Une religion transgenre pour devenir heureux ?
A Monte Verita, une oeuvre d’art monumentale des années 1920, chef d’oeuvre d’homo-érotisme mystique, sera bientôt visible. Exhumée de l’oubli, sauvée par miracle, ce tableau a été peint par le créateur d’une religion transgenre appelée le Clarisme.
Au début du XXe siècle, alors que la matière est redéfinie comme énergie, la découverte des rayons X (1895), des rayons ionisants (1896) et de la radioactivité (1898) induisent certains penseurs à créer des religions nouvelles. Le monisme érotique obtient alors un vif succès : il définit la sexualité comme une énergie comparable à l’électricité ou à l’onde sonore. Les œuvres aujourd’hui oubliées d’auteurs monistes –Ernst Haeckel, notamment– sont parmi les essais les plus lus dans le monde occidental avant 1933 : elles posent l’idée des «esprits cellulaires», selon laquelle «dans la plus imperceptible des fleurs vivent des milliers d’âmes délicates indépendantes», qui sont l’équivalent des nymphes antiques. C’est dans ce contexte qu’apparaît le Clarisme, une religion que plus personne ne pratique. Une religion morte. Il n’en reste pour toute trace qu’un tableau panoramique peuplée d’éphèbes se lutinant au milieu des papillons, seulement vêtus de bijoux… Cette oeuvre a failli disparaître. En 1978, c’est l’historien de l’art Harald Szeeman, créateur de la Fondation Monte Verita, qui la récupère dans une maison en ruine et qui décide de la conserver. Les propriétaires de cette maison (la municipalité de Minusio), trouvent cette peinture obscène : un truc d’homosexuels pervers, peut-être même de pédophiles. Quel intérêt ?
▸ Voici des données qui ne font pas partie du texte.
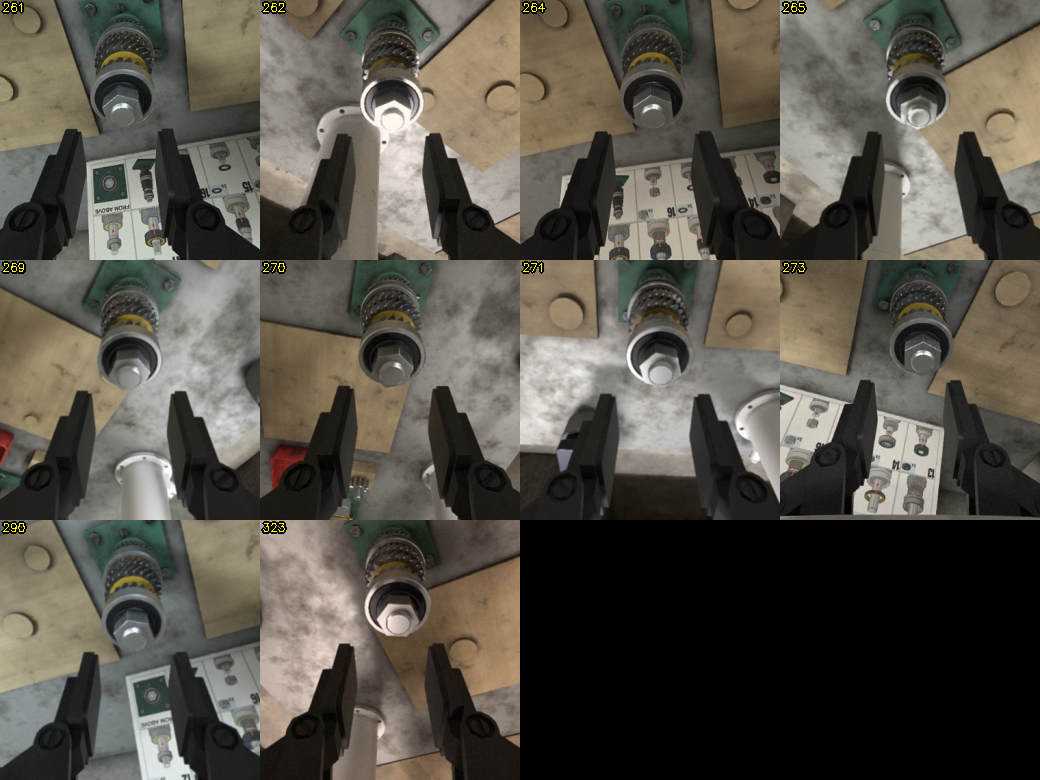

Un polyptyque monumental à la gloire de la Clarté
Pour Christian Marty (Ars Artis), qui consacre plusieurs années à sa restauration, cette peinture est une oeuvre inouïe qui témoigne d’un projet aussi bizarre qu’original : «Il s’agit d’un cyclorama, c’est-à-dire d’un tableau couvrant toute la surface d’une salle ronde. Pour la voir, il faut y entrer. Elle vous encercle. Vous êtes au milieu, environné par 84 figures humaines à taille quasi-réelle qui s’enlacent dans des paysages idylliques de montagne et de mer. La structure de ce tableau circulaire reproduit celle des quatre saisons et se décompose en 33 tableaux correspondant aux 33 strophes d’un poème ésotérique.» Figuration du paradis à 360°, l’oeuvre hypnotique s’intitule «Le monde clair des bienheureux». Elle a été peinte entre 1923 et 1930. Elle constitue le coeur de ce que le peintre considérait comme un véritable sanctuaire. Pour la voir, il fallait être invité et se vêtir d’une tenue androgyne afin de laisser derrière soi son identité sociale et sexuelle. Un escalier peint en violet et une pièce obscure servaient de sas, d’antichambres préparatoires à la révélation. Le cyclorama était censé faire vibrer le visiteur en harmonie avec l’Eden représenté sur la toile. Le voir devait procurer une extase d’autant plus intense qu’il mettait en scène le corps démultiplié du maître des lieux, Elisarion, créateur du Clarisme. Elisarion ?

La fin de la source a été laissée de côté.